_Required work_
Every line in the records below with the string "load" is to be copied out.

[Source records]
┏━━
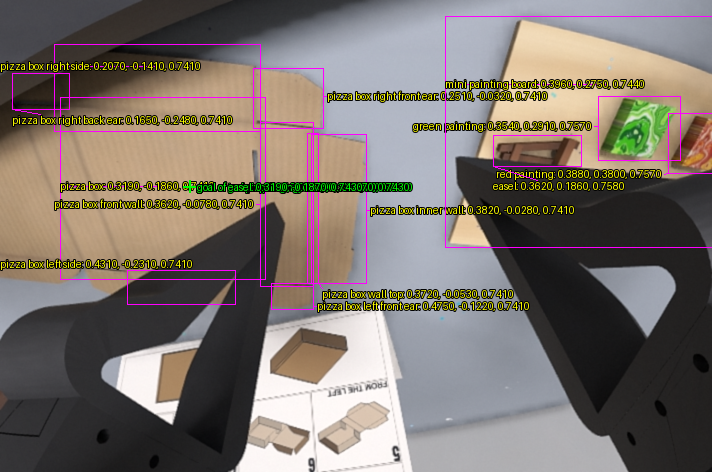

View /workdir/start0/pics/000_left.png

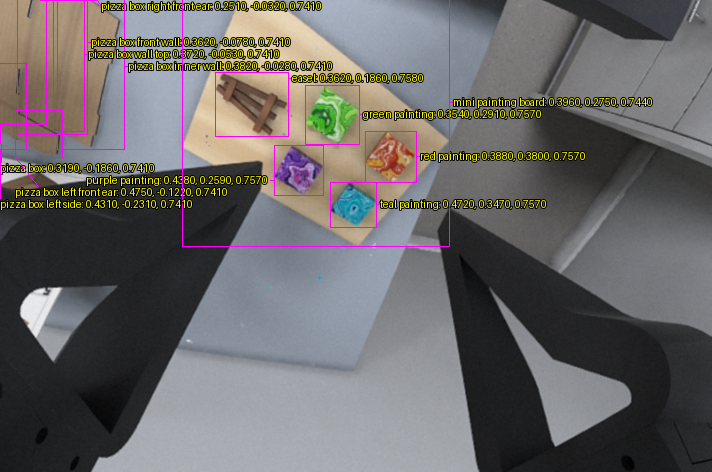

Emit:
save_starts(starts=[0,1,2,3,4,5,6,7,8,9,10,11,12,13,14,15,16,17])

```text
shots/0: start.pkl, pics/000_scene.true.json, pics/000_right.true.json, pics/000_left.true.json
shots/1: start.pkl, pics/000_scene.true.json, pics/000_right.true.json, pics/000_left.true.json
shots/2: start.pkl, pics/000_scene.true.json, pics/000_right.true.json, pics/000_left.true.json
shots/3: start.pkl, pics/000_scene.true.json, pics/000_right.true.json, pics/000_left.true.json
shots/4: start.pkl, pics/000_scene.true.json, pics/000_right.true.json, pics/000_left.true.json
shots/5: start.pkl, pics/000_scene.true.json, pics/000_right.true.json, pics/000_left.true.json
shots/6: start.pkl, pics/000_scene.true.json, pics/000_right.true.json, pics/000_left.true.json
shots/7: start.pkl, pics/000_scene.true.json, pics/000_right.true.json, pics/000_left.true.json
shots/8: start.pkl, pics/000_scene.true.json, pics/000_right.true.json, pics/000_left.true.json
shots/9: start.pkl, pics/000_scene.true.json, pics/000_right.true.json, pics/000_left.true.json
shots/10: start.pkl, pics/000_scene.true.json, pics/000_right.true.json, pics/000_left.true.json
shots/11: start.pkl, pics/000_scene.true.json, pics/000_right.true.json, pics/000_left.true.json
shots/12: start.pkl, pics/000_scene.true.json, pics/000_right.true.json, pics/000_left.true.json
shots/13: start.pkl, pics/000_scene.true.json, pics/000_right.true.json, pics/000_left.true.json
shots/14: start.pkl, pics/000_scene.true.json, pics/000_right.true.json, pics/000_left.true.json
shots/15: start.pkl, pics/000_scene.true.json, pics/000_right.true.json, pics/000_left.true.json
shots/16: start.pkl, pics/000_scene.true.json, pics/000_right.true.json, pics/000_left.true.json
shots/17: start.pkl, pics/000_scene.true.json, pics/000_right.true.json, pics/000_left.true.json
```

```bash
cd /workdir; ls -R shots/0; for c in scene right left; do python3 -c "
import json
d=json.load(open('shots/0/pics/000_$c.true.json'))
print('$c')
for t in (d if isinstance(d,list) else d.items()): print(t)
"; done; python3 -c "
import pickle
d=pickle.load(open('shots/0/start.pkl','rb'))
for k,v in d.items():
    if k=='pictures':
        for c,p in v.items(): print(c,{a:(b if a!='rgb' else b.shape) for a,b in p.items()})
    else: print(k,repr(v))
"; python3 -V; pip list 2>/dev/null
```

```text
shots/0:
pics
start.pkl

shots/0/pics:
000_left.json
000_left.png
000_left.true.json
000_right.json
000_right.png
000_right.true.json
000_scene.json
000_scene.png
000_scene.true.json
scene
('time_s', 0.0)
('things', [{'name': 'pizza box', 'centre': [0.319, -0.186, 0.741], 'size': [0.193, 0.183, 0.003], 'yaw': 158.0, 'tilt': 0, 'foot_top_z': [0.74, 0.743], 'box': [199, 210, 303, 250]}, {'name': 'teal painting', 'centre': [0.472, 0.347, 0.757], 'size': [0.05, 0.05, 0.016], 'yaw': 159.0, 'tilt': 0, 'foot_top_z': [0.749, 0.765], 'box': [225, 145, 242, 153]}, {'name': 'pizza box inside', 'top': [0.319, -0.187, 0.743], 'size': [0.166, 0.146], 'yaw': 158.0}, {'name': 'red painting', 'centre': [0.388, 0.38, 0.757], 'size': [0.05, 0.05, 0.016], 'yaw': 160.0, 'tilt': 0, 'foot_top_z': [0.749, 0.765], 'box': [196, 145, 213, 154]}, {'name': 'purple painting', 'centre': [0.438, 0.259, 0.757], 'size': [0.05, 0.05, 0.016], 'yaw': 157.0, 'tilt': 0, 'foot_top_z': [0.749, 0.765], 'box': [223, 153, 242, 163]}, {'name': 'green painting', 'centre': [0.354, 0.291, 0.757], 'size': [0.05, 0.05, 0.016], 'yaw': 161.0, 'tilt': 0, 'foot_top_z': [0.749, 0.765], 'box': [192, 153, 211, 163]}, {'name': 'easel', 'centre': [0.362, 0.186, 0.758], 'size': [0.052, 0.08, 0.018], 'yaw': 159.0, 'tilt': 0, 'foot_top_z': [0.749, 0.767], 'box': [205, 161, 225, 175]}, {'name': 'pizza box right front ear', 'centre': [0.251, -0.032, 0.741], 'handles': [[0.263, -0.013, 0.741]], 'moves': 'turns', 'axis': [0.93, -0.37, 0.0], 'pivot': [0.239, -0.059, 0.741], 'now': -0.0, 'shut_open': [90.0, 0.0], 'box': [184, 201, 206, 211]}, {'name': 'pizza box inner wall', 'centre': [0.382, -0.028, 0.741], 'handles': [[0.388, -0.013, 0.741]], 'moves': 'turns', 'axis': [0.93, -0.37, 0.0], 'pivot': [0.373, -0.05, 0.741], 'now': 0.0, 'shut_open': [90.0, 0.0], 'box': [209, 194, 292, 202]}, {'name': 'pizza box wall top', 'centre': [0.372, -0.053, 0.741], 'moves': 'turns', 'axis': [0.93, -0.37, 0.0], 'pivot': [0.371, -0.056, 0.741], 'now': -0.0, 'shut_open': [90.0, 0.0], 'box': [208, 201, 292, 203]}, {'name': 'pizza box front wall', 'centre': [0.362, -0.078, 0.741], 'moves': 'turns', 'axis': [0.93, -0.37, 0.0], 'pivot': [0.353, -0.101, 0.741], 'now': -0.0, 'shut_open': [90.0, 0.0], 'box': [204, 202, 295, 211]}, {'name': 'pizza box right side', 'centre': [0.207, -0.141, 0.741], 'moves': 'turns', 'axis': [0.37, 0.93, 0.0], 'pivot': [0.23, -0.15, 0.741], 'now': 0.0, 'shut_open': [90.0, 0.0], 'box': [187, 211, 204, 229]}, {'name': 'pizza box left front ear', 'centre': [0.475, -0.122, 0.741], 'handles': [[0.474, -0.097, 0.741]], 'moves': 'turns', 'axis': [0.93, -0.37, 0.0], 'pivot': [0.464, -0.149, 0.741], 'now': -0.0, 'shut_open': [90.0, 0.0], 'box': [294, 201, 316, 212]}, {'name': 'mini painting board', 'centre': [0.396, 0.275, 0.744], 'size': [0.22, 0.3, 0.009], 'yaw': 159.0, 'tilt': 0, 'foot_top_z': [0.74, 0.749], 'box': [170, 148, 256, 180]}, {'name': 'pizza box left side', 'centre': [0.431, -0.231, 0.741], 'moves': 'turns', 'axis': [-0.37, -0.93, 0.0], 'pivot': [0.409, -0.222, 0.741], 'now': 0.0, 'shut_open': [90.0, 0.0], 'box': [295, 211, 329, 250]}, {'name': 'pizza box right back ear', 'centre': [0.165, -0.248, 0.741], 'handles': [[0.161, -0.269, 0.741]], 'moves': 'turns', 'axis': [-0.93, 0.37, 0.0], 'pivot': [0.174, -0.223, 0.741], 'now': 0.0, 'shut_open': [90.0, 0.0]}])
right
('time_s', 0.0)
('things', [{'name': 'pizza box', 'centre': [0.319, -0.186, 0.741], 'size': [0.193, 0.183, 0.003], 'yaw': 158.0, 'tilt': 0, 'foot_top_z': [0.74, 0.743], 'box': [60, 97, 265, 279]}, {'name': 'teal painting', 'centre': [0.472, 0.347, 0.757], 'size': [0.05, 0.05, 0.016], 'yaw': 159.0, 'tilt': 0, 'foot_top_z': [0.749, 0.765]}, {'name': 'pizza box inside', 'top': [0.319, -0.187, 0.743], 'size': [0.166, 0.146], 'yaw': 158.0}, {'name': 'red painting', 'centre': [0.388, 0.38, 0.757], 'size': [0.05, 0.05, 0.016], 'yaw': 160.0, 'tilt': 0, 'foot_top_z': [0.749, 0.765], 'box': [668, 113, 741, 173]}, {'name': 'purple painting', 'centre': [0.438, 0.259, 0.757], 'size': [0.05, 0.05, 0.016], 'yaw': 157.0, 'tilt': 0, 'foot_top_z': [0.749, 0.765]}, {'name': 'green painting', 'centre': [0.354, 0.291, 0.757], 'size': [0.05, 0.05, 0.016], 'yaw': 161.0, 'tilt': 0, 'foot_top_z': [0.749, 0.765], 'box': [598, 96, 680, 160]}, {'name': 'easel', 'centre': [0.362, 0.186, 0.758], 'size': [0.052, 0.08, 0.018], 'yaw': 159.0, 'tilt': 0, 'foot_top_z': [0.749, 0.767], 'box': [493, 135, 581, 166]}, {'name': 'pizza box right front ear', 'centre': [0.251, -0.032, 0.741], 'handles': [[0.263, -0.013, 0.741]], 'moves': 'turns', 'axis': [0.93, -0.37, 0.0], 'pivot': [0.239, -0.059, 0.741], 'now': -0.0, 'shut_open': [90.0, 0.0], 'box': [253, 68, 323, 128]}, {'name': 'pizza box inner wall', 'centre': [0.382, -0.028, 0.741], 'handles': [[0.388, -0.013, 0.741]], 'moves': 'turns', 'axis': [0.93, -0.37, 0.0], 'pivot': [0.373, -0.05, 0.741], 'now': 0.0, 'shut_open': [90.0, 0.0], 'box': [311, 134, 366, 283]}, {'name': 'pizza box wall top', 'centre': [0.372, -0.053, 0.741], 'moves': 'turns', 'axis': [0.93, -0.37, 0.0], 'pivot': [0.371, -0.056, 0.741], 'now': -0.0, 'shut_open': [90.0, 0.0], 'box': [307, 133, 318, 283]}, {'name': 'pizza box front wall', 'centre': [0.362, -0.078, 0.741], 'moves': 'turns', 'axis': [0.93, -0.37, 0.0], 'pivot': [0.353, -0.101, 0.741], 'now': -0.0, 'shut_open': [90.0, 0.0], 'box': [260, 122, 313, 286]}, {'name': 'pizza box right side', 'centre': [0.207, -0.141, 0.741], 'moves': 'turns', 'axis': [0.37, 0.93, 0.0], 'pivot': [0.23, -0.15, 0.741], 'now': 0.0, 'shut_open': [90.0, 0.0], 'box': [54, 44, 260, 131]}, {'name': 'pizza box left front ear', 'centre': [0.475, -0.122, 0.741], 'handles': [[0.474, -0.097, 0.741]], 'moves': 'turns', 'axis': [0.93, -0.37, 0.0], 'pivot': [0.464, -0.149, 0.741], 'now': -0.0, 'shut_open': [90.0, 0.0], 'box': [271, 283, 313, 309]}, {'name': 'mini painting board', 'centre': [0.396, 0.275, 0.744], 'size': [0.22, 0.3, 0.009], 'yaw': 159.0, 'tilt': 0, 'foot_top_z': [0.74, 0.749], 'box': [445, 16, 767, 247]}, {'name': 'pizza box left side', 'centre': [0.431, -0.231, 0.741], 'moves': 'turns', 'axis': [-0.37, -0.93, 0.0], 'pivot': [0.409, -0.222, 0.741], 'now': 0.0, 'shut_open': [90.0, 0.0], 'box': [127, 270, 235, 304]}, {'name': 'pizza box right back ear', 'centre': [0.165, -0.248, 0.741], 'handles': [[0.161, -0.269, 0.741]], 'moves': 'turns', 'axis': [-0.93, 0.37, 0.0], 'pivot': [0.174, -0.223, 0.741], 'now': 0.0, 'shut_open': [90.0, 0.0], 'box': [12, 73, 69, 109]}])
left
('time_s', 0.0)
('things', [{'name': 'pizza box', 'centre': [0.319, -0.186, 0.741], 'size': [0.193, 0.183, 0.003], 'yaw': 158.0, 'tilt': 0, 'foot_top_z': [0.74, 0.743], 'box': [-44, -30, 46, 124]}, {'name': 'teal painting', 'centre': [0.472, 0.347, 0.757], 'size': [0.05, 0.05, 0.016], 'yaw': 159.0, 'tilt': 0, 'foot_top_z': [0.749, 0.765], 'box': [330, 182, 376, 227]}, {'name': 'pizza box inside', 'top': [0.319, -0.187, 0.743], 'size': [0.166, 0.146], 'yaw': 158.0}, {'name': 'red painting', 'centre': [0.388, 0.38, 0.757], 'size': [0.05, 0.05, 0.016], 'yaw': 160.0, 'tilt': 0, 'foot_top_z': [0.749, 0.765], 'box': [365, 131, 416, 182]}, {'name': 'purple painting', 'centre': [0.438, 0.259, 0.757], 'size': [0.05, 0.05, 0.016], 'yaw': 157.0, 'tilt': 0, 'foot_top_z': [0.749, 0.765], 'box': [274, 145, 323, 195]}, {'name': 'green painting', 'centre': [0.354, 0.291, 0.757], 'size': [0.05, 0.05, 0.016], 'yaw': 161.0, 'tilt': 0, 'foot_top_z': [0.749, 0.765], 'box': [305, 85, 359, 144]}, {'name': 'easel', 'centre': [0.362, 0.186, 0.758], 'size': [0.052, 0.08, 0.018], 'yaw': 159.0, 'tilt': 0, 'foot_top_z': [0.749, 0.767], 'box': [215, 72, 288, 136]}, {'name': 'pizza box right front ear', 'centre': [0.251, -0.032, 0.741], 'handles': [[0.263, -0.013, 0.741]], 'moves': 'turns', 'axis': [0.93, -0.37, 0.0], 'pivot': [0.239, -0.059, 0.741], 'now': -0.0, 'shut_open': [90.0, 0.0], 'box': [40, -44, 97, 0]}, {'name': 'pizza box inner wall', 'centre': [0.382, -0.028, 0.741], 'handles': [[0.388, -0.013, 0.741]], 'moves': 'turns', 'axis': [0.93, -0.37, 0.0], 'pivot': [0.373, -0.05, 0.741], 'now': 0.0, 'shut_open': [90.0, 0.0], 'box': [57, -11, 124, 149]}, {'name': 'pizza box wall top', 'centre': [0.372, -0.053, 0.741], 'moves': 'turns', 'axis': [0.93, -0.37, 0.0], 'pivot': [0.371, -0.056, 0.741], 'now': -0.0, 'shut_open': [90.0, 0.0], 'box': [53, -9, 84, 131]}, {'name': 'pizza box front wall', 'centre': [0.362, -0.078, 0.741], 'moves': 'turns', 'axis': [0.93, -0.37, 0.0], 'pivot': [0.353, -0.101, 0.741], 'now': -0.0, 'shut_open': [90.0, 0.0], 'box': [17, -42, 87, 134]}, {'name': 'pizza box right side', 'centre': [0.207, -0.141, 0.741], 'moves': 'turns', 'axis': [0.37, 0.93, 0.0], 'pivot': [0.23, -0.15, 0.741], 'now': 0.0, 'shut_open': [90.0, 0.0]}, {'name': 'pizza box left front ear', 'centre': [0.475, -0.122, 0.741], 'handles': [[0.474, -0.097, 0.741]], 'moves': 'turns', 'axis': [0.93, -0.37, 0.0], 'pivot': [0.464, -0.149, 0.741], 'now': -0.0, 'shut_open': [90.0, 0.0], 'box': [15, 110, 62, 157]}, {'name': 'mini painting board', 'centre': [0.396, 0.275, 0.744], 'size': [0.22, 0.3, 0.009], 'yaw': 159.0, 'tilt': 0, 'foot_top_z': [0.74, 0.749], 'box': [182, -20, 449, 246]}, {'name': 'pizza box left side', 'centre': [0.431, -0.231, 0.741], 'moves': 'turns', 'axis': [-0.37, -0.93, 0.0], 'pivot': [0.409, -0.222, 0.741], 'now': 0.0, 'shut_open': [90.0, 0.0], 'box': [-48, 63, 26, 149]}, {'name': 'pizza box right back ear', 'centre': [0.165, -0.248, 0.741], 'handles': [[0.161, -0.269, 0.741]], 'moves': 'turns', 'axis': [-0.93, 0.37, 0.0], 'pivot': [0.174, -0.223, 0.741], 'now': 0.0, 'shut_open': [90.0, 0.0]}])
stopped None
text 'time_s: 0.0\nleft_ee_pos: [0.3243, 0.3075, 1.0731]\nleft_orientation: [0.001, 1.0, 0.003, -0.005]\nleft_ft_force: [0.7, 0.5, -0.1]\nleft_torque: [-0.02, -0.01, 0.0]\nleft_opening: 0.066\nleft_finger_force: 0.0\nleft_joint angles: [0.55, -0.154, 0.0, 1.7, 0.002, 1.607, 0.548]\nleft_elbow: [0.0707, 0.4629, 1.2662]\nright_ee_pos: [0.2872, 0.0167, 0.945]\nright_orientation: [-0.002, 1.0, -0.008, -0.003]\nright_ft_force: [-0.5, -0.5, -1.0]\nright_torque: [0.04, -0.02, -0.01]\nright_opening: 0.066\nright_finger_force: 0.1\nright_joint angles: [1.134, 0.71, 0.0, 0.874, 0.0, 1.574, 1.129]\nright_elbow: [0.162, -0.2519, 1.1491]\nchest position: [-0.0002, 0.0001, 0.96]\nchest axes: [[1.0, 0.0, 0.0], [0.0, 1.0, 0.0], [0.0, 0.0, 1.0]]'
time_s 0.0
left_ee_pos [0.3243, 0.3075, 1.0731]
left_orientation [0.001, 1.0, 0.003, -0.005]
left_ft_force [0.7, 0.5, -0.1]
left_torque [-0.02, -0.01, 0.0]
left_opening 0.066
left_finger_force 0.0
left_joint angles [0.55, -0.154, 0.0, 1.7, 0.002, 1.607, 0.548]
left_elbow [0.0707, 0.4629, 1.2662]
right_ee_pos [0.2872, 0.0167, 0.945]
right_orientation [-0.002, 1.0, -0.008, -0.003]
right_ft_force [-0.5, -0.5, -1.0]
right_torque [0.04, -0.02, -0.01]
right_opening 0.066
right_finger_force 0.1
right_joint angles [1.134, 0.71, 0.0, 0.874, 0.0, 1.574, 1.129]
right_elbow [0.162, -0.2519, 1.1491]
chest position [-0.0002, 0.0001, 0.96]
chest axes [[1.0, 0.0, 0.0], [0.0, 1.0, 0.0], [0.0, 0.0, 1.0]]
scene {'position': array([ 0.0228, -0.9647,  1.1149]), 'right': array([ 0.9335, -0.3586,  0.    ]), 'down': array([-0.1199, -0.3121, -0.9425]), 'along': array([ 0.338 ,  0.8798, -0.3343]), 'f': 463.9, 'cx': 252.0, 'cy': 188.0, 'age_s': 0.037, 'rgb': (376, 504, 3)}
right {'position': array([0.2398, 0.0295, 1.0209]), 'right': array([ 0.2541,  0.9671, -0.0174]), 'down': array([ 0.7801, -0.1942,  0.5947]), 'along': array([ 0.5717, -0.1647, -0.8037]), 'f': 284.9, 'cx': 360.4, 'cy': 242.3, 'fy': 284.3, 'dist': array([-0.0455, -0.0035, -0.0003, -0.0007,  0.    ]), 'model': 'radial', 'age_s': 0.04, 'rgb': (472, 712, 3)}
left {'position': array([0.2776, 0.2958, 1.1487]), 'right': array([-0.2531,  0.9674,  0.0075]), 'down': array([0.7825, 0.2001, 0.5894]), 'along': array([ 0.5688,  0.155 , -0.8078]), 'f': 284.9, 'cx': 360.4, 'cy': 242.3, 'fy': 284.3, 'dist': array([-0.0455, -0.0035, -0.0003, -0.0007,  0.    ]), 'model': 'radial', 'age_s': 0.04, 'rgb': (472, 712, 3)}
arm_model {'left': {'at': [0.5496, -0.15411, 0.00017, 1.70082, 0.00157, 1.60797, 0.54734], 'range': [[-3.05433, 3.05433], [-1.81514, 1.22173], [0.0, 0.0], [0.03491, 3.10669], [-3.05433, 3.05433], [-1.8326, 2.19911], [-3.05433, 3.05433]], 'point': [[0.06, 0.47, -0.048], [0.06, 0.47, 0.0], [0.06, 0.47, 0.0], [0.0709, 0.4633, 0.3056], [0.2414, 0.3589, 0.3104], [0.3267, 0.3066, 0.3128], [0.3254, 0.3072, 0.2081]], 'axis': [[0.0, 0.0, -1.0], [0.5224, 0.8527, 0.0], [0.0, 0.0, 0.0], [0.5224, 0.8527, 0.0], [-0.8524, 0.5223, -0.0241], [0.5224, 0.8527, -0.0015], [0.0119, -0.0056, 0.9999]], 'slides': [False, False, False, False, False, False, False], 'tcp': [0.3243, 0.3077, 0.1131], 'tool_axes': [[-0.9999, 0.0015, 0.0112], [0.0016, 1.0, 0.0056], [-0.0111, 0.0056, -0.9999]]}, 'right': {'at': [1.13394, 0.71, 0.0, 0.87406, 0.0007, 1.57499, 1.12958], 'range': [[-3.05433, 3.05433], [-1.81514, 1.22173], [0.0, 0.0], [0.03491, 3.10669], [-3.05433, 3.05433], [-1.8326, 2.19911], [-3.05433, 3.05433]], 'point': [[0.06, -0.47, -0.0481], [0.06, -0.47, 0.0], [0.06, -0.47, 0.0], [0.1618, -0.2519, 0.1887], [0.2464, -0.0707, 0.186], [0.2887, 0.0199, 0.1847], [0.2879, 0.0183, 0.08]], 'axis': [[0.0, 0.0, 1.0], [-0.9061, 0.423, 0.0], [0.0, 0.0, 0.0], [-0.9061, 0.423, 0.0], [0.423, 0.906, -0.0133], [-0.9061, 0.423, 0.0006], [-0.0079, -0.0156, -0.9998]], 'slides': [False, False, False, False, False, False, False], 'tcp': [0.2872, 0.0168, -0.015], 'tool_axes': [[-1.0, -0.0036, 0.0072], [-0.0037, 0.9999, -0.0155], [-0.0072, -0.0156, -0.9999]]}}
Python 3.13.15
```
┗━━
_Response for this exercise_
d=json.load(open('shots/0/pics/000_$c.true.json'))
d=pickle.load(open('shots/0/start.pkl','rb'))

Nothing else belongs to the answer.